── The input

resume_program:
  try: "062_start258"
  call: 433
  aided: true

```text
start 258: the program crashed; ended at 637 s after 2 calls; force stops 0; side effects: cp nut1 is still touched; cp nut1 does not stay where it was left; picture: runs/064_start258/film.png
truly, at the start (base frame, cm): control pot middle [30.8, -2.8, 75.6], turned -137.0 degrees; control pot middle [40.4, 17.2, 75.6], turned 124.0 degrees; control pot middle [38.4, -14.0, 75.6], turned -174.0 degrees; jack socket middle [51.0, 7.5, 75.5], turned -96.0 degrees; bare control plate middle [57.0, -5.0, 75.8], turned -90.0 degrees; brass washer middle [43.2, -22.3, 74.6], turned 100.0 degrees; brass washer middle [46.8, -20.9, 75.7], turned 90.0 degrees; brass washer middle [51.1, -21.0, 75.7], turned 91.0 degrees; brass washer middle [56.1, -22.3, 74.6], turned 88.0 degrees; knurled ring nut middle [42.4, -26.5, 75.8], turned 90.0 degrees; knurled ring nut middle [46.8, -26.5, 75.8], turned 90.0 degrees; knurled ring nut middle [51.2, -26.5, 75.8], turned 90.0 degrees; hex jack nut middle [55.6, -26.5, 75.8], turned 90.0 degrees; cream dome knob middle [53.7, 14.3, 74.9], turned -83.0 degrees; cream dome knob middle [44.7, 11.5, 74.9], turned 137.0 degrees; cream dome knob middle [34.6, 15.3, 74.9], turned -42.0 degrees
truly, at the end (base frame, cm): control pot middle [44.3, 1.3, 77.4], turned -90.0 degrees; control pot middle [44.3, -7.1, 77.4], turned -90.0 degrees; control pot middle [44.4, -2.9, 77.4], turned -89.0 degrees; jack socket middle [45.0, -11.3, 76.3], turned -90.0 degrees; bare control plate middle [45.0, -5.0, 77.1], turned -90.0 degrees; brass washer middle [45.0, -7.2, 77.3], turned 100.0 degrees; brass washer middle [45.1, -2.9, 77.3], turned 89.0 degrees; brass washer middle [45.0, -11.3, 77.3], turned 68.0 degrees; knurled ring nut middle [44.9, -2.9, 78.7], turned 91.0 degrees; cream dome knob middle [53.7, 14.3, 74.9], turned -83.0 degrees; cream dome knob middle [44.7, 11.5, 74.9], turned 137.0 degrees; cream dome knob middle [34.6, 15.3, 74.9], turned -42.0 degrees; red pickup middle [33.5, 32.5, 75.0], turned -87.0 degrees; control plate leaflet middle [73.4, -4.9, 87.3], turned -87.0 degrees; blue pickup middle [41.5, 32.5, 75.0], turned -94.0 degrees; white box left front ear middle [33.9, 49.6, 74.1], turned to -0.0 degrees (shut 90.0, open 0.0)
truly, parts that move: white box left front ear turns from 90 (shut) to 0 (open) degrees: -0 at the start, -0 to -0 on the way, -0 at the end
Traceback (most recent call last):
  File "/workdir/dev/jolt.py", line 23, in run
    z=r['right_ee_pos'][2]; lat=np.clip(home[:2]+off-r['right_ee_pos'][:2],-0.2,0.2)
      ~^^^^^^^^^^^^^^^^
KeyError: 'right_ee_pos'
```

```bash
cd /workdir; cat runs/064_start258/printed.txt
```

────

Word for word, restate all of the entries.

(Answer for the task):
resume_program:
  try: "062_start258"
  call: 433
  aided: true

```text
start 258: the program crashed; ended at 637 s after 2 calls; force stops 0; side effects: cp nut1 is still touched; cp nut1 does not stay where it was left; picture: runs/064_start258/film.png
truly, at the start (base frame, cm): control pot middle [30.8, -2.8, 75.6], turned -137.0 degrees; control pot middle [40.4, 17.2, 75.6], turned 124.0 degrees; control pot middle [38.4, -14.0, 75.6], turned -174.0 degrees; jack socket middle [51.0, 7.5, 75.5], turned -96.0 degrees; bare control plate middle [57.0, -5.0, 75.8], turned -90.0 degrees; brass washer middle [43.2, -22.3, 74.6], turned 100.0 degrees; brass washer middle [46.8, -20.9, 75.7], turned 90.0 degrees; brass washer middle [51.1, -21.0, 75.7], turned 91.0 degrees; brass washer middle [56.1, -22.3, 74.6], turned 88.0 degrees; knurled ring nut middle [42.4, -26.5, 75.8], turned 90.0 degrees; knurled ring nut middle [46.8, -26.5, 75.8], turned 90.0 degrees; knurled ring nut middle [51.2, -26.5, 75.8], turned 90.0 degrees; hex jack nut middle [55.6, -26.5, 75.8], turned 90.0 degrees; cream dome knob middle [53.7, 14.3, 74.9], turned -83.0 degrees; cream dome knob middle [44.7, 11.5, 74.9], turned 137.0 degrees; cream dome knob middle [34.6, 15.3, 74.9], turned -42.0 degrees
truly, at the end (base frame, cm): control pot middle [44.3, 1.3, 77.4], turned -90.0 degrees; control pot middle [44.3, -7.1, 77.4], turned -90.0 degrees; control pot middle [44.4, -2.9, 77.4], turned -89.0 degrees; jack socket middle [45.0, -11.3, 76.3], turned -90.0 degrees; bare control plate middle [45.0, -5.0, 77.1], turned -90.0 degrees; brass washer middle [45.0, -7.2, 77.3], turned 100.0 degrees; brass washer middle [45.1, -2.9, 77.3], turned 89.0 degrees; brass washer middle [45.0, -11.3, 77.3], turned 68.0 degrees; knurled ring nut middle [44.9, -2.9, 78.7], turned 91.0 degrees; cream dome knob middle [53.7, 14.3, 74.9], turned -83.0 degrees; cream dome knob middle [44.7, 11.5, 74.9], turned 137.0 degrees; cream dome knob middle [34.6, 15.3, 74.9], turned -42.0 degrees; red pickup middle [33.5, 32.5, 75.0], turned -87.0 degrees; control plate leaflet middle [73.4, -4.9, 87.3], turned -87.0 degrees; blue pickup middle [41.5, 32.5, 75.0], turned -94.0 degrees; white box left front ear middle [33.9, 49.6, 74.1], turned to -0.0 degrees (shut 90.0, open 0.0)
truly, parts that move: white box left front ear turns from 90 (shut) to 0 (open) degrees: -0 at the start, -0 to -0 on the way, -0 at the end
Traceback (most recent call last):
  File "/workdir/dev/jolt.py", line 23, in run
    z=r['right_ee_pos'][2]; lat=np.clip(home[:2]+off-r['right_ee_pos'][:2],-0.2,0.2)
      ~^^^^^^^^^^^^^^^^
KeyError: 'right_ee_pos'
```

```bash
cd /workdir; cat runs/064_start258/printed.txt
```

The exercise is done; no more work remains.